Social networks in relation to self-reported symptomatic infections in individuals aged 40-75 - the Maastricht study.
Brinkhues S, Schram MT, Hoebe CJPA, Kretzschmar MEE, Koster A, Dagnelie PC, Sep SJS, van Kuijk SMJ, Savelkoul PHM, Dukers-Muijrers NHTM
Most infections are spread through social networks (detrimental effect). However, social networks may also lower infection acquisition (beneficial effect). This study aimed to examine associations between social network parameters and prevalence of self-reported upper and lower respiratory, gastrointestinal and urinary tract infections in a population aged 40-75.
In this population-based cross-sectional cohort study (N = 3004, mean age 60.0 ± 8.2 years, 49% women), infections within the past two months were assessed by self-administered questionnaires. Social network parameters were assessed using a name generator questionnaire. To examine the associated beneficial and detrimental network parameters, univariable and multivariable logistic regression was used.

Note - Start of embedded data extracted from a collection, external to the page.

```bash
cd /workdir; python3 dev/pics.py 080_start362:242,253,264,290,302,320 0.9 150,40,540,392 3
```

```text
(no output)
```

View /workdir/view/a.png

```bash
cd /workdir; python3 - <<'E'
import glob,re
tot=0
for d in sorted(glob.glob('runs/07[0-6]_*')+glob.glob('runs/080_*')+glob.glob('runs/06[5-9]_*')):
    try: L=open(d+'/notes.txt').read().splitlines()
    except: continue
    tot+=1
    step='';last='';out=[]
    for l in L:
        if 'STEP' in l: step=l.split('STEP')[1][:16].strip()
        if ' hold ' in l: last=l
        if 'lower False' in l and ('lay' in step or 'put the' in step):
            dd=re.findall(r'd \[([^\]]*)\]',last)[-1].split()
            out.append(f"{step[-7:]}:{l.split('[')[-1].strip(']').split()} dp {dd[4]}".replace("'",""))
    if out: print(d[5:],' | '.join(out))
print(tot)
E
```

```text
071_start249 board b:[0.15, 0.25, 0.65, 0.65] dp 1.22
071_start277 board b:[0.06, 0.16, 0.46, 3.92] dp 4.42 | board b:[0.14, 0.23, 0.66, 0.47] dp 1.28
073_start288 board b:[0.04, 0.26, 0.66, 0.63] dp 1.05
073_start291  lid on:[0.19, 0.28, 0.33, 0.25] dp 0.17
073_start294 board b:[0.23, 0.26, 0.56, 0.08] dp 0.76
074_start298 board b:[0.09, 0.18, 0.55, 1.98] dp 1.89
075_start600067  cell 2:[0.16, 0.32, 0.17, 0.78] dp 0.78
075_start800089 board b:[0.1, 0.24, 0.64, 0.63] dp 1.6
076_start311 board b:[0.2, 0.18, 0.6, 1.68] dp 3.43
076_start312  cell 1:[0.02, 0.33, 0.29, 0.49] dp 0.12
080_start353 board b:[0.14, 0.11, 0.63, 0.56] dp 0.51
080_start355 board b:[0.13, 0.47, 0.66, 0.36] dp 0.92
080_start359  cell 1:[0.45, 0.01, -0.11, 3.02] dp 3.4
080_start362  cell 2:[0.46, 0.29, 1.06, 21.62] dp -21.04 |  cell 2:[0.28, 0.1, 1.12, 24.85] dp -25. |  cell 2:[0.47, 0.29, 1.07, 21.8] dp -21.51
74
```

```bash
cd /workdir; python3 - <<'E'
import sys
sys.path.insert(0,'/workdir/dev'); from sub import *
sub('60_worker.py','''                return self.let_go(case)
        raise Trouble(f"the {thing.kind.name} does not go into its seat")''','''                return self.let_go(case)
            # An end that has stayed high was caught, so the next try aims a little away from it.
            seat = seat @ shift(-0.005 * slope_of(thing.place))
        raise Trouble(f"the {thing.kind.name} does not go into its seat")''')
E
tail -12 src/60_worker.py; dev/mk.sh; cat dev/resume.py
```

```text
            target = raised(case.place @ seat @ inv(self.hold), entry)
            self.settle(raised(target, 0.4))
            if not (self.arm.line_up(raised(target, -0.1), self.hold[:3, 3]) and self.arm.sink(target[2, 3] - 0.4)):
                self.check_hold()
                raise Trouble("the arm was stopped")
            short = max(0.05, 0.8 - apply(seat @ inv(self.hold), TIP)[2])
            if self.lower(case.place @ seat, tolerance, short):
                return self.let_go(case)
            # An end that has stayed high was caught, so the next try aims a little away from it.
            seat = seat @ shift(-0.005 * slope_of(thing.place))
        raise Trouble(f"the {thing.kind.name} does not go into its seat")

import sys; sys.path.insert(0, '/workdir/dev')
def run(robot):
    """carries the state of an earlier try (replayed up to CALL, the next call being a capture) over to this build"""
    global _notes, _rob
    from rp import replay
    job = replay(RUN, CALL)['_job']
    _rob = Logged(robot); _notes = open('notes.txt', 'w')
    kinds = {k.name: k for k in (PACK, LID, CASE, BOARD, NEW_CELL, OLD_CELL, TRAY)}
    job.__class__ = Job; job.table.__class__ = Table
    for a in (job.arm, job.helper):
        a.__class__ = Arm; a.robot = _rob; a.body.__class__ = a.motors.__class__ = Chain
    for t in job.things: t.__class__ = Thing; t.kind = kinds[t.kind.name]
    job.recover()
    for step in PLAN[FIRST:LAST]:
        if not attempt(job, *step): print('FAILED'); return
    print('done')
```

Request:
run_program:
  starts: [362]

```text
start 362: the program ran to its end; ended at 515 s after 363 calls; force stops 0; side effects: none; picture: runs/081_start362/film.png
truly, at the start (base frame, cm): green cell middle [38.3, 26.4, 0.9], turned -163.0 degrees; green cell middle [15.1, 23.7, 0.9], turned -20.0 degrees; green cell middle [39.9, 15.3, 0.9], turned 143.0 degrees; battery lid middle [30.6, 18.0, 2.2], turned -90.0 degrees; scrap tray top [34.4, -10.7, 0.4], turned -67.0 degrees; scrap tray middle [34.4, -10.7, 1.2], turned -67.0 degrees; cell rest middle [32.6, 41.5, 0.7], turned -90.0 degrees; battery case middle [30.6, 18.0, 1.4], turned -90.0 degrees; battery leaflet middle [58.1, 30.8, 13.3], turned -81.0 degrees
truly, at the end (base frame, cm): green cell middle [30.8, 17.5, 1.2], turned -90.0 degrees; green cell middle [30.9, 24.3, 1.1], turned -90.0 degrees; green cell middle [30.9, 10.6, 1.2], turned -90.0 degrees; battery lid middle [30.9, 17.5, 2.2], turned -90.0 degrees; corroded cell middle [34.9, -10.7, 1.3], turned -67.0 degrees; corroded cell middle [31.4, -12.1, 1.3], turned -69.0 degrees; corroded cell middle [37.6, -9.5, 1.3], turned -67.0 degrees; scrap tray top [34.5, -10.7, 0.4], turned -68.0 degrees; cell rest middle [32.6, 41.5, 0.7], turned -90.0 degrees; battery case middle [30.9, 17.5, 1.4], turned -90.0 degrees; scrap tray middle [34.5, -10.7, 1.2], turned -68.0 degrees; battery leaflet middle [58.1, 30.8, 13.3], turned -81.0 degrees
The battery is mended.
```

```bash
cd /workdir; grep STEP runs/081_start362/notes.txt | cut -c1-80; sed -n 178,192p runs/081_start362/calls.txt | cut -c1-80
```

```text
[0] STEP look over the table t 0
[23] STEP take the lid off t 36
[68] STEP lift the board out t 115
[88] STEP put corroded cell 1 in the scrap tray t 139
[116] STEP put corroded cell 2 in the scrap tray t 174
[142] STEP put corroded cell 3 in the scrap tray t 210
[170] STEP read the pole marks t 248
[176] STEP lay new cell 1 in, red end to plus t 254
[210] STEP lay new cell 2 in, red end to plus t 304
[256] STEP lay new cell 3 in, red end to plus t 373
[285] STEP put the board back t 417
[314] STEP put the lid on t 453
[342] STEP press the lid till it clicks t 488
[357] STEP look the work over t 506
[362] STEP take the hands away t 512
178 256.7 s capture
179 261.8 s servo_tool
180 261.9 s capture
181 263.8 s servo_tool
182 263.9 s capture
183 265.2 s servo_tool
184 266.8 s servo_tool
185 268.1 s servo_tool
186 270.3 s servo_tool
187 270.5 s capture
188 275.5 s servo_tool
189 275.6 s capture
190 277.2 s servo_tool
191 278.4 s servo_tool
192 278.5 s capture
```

Participants reported an average of 10 people (alters) with whom they had 231 contacts per half year. Prevalences were 31.1% for upper respiratory, 11.5% for lower respiratory, 12.5% for gastrointestinal, and 5.7% for urinary tract infections. Larger network size, and a higher percentage of alters that were friends or acquaintances were associated with higher odds of upper respiratory, lower respiratory and/or gastrointestinal infections (detrimental). A higher total number of contacts, higher percentages of alters of the same age, and higher percentages of family members/acquaintances were associated with lower odds of upper respiratory, lower respiratory and/or gastrointestinal infections (beneficial).
We identified both detrimental and beneficial associations of social network parameters with the prevalence of infections. Our findings can be used to complement mathematical models on infection spread, as well as to optimize current infectious disease control.